According to Akande, sometime in 2014, Maina reportedly wrote to the commission to reconsider the dismissal.

“But we turned down his request,” he told the House committee.

Nonetheless, Akande said in January 2017, “we received a letter from the attorney-general demanding an update on Maina’s reinstatement and we said he remained dismissed”.

According to him, the AGF then sent a third letter noting that the basis of his dismissal could not stand because his arrest warrant had been botched by a high court.

Akande further revealed that Maina was not promoted as reported by the media but was reinstated on the civil service grade level of his dismissal in 2013.

The Head of the Civil Service of the Federation (HoS), Mrs. Winifred Oyo-Ita, in her testimony, said the Ministry of Interior acted in error by reinstating Maina without a formal letter.

She said she had expressed her reservations and concern over the letters and decided not to act on it even though they had purportedly originated from the Office of the AGF, as it could not have been in the interest of the present administration’s posture on fighting corruption in the system.

However, citing procedural lapses on the side of government, the legal counsel to Maina, Mr. Muhammed Sani Katu, argued that it was not true that his client had been dismissed from the civil service as widely reported.

“He remains a staff of the civil service,” he said, adding that Maina still works for the federal government attending to letters addressed to him by government agencies, among others.

Asked by the committee if he was still being paid salaries and emoluments.

Katu answered in the affirmative, adding that files had been sent to Maina within the last two months to treat and minute on as an acting director.

He promised to provide evidence to back his claims at the next hearing.

The counsel said his client’s purported dismissal had been carried out despite the fact that the matter was already in court where the power to sack him was already in dispute.

Although the HoS and the Ministry of Interior as well as the FCSC claimed they were unaware of the court proceedings against them, Katu said evidence will be provided to the committee at its next sitting.

He said Maina, who was “avoidably” absent from the hearing due to security concerns will need the cover of the committee against arrest by the law enforcement agencies, given that the House had passed a resolution which aside from calling for an inquiry into his reinstatement, had also urged the EFCC to immediately arrest him.

Katu said by that declaration, the House appeared to have adjudged him to be guilty.

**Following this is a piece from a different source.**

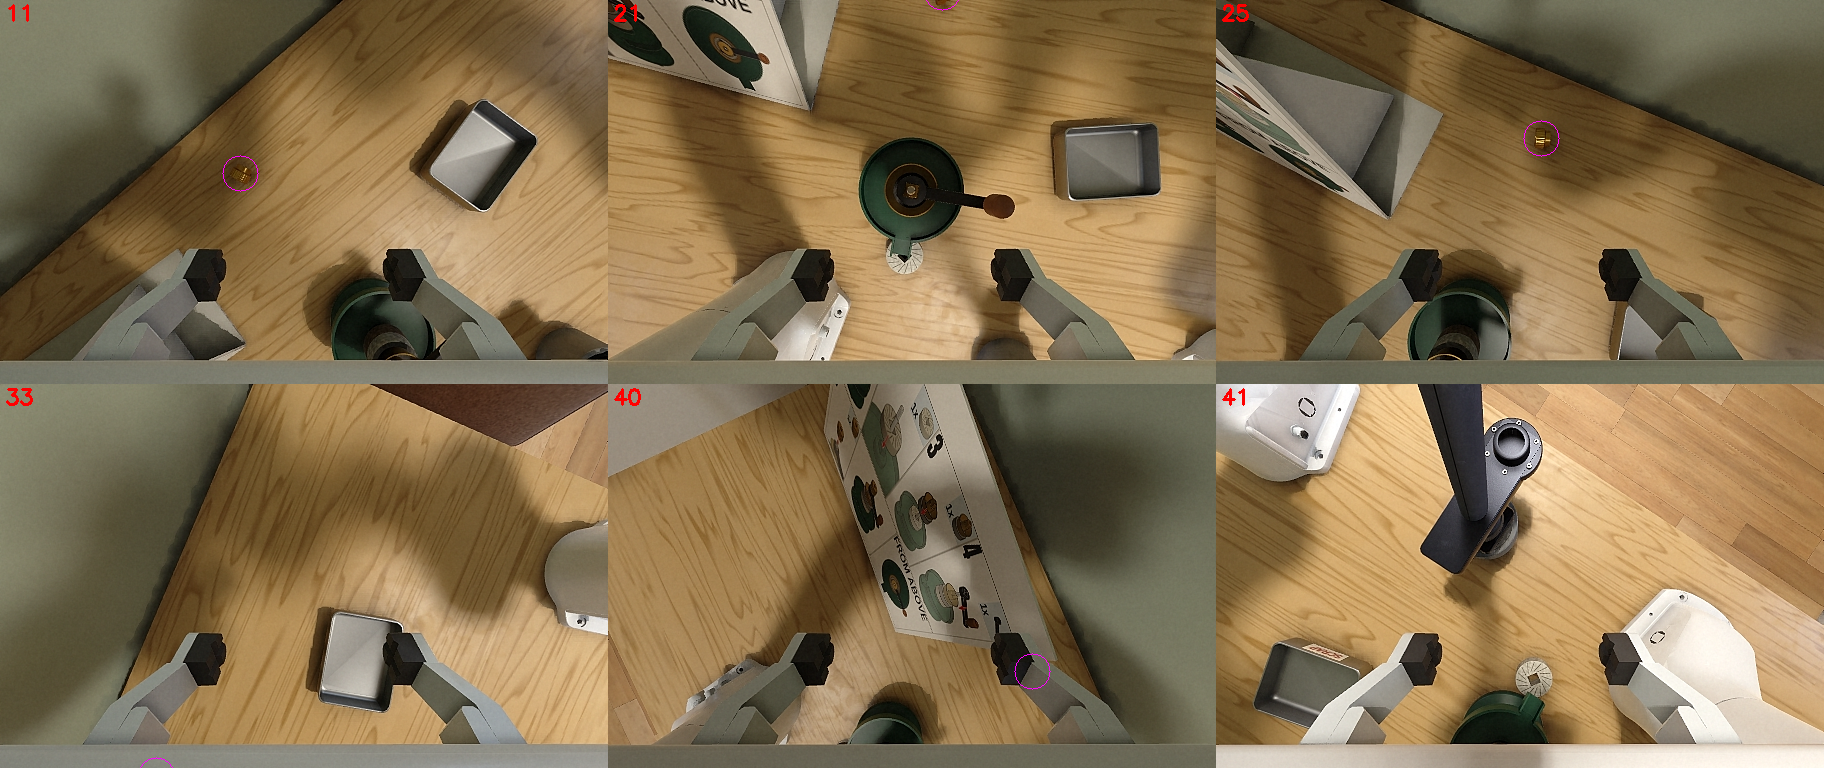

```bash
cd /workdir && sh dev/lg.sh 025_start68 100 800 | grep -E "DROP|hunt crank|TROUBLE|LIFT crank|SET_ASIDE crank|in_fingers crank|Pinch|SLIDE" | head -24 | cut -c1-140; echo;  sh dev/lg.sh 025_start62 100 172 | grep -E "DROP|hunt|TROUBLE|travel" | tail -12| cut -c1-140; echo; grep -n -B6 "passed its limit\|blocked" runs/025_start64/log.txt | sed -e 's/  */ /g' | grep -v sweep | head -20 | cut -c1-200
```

On Maina’s disappearance in the heat of the alleged pension scam, his counsel said the former pension boss had to go into hiding as a result of threats to his life, especially from the State House.

However, a mild drama ensued to the consternation of the committee when the Inspector-General of Police (IG), Ibrahim Idris said the police did not play any role whatsoever in the disappearance and reinstatement of Maina, as no member of the force was a member of his committee.

Represented at the hearing by the Deputy Inspector General of Police (DIG), Research and Planning, Tochukwu Valentine, Idris said the police had no knowledge of the circumstances other than what was in the public domain.

When the committee, however, reminded him of a good number of policemen providing security to the embattled Maina amid the crisis, the police boss said: “We don’t have any record of any police officer guarding Maina” and challenged anyone to provide such details.

Idris said the only point at which the police got involved was when Maina was declared wanted based on a bench warrant issued against him by the Senate.

He added that till date, the police were still looking for him.